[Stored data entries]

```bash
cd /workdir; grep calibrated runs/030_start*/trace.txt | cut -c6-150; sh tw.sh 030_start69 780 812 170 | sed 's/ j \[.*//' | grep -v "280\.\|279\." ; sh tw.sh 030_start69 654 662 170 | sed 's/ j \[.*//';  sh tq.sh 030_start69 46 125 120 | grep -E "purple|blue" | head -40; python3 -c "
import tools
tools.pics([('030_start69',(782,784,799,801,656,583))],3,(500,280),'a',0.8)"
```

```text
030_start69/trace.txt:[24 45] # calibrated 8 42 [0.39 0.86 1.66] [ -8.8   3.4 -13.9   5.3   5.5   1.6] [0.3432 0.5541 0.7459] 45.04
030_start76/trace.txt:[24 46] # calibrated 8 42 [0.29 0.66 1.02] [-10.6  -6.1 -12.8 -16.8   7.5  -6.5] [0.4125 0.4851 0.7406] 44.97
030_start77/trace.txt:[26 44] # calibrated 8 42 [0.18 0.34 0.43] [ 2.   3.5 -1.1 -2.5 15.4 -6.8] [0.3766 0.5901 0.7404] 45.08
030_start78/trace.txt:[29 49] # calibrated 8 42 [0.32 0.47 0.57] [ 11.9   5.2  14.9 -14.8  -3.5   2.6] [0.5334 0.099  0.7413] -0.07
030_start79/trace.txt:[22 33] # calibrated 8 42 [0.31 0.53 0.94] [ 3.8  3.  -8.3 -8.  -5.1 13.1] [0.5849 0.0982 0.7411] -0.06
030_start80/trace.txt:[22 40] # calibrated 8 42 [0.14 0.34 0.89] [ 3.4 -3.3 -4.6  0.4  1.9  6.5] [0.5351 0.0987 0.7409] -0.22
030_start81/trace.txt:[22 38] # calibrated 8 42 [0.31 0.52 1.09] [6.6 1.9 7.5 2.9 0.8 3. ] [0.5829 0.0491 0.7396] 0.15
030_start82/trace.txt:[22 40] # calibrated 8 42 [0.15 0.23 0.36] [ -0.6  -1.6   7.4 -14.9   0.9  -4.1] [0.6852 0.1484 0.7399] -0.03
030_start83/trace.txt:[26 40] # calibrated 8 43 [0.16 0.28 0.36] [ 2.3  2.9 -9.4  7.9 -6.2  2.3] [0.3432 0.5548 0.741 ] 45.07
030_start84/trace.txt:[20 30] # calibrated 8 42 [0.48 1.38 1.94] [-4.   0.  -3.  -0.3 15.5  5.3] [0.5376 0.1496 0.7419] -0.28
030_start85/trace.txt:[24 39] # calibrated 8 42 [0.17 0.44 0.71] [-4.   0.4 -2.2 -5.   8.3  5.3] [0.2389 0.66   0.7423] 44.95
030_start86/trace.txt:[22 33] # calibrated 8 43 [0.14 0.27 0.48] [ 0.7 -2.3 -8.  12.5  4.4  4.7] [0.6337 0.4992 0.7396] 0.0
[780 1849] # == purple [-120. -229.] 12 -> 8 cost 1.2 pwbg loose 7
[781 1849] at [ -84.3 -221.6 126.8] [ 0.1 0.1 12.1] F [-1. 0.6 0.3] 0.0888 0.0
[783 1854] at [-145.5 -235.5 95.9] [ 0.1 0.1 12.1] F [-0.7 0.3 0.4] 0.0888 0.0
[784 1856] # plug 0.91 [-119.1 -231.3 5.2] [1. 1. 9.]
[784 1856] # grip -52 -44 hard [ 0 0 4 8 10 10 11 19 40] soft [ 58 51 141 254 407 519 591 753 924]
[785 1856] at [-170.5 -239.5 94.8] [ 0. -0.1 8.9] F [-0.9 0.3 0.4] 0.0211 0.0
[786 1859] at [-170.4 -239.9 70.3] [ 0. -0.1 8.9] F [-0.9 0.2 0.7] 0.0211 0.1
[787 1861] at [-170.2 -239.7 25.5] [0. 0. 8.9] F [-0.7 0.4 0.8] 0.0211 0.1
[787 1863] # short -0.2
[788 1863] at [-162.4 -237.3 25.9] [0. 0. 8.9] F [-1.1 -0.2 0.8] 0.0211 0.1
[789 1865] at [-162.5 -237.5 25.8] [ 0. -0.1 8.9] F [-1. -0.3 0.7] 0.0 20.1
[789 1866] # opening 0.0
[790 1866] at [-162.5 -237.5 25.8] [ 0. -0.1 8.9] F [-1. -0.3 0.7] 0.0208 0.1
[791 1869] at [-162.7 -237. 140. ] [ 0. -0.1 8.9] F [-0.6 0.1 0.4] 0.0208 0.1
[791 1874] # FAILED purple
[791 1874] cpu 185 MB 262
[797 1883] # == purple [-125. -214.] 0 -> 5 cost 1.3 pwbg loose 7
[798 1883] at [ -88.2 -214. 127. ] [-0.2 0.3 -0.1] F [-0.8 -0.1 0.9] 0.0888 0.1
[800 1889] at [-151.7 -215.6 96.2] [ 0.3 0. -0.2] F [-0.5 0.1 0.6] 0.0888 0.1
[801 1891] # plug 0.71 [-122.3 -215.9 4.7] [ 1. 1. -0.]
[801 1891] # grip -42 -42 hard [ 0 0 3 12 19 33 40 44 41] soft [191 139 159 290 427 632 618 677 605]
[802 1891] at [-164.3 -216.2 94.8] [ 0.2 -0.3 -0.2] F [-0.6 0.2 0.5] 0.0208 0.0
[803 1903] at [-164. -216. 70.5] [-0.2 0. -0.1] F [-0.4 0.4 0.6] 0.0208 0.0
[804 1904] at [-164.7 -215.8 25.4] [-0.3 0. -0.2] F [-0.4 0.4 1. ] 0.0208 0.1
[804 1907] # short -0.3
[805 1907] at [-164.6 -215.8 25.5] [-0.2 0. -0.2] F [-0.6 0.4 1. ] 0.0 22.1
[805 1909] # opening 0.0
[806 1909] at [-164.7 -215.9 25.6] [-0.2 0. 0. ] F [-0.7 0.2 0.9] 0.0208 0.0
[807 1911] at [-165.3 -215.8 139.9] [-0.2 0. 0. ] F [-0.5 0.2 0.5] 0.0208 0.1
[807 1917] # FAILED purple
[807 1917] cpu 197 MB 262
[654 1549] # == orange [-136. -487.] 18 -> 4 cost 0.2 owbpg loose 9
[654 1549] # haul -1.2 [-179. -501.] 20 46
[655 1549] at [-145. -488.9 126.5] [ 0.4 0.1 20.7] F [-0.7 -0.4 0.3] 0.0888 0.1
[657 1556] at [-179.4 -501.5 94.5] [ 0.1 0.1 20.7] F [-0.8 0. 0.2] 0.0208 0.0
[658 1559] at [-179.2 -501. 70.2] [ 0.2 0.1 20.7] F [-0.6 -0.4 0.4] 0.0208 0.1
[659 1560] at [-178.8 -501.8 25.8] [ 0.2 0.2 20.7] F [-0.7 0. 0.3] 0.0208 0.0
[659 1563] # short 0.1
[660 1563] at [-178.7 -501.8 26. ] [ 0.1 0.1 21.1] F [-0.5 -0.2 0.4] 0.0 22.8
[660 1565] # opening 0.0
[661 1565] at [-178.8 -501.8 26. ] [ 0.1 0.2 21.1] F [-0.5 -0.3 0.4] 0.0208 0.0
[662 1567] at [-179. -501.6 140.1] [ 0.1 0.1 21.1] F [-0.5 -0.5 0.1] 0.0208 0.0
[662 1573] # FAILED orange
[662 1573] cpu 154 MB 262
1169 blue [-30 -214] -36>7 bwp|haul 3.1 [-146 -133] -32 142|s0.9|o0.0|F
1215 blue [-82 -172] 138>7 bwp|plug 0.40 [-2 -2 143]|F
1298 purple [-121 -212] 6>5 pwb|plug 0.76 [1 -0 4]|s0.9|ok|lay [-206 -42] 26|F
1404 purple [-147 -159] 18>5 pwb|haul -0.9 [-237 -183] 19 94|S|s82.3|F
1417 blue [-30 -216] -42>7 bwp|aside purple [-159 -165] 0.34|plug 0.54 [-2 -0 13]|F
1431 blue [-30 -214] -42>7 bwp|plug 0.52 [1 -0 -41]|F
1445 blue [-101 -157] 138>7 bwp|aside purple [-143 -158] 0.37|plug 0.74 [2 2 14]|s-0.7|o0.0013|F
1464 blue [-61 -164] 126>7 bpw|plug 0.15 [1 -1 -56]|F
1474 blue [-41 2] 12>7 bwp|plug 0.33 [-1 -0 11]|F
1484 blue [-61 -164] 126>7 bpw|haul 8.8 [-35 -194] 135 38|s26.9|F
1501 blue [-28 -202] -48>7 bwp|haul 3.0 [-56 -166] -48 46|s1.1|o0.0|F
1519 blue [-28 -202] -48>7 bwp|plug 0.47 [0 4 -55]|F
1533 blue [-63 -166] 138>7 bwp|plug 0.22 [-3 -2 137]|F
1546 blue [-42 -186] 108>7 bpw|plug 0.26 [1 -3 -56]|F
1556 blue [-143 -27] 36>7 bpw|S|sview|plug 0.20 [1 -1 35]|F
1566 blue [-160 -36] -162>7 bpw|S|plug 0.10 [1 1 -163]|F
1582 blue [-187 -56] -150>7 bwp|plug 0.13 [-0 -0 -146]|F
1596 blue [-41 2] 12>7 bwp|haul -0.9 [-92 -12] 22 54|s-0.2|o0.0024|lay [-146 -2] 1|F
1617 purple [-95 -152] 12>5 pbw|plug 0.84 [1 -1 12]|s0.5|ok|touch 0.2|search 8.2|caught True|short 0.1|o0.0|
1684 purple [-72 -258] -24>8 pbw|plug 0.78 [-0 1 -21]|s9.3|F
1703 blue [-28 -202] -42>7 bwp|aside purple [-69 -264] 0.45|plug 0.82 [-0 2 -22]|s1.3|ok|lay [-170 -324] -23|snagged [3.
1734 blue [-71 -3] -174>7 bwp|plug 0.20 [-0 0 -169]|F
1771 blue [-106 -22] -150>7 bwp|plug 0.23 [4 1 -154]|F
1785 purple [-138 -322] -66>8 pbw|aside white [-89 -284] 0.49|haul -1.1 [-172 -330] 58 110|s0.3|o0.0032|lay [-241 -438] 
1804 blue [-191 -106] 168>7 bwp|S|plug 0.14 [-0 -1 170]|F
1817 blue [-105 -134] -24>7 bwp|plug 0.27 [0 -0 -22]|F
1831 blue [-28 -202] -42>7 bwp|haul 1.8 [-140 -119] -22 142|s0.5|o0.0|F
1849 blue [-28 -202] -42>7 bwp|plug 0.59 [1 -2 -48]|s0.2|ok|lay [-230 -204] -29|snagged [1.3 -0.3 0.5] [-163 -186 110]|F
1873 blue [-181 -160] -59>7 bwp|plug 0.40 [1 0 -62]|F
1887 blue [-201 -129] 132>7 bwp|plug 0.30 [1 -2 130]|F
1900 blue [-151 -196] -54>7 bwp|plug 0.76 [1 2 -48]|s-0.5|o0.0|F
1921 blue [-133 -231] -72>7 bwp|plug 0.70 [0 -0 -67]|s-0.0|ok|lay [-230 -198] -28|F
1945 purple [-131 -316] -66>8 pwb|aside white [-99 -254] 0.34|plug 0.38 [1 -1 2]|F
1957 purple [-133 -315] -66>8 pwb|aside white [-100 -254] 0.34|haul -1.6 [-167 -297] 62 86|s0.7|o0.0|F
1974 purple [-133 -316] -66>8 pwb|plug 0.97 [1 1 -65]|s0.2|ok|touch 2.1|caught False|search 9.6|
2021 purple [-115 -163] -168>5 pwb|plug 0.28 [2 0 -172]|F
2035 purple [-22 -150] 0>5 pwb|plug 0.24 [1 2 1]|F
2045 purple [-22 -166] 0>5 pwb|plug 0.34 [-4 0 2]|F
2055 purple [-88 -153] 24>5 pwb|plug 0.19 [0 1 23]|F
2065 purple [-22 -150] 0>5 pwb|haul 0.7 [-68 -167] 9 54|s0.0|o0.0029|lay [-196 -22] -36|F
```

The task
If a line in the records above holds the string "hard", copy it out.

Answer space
[784 1856] # grip -52 -44 hard [ 0 0 4 8 10 10 11 19 40] soft [ 58 51 141 254 407 519 591 753 924]
[801 1891] # grip -42 -42 hard [ 0 0 3 12 19 33 40 44 41] soft [191 139 159 290 427 632 618 677 605]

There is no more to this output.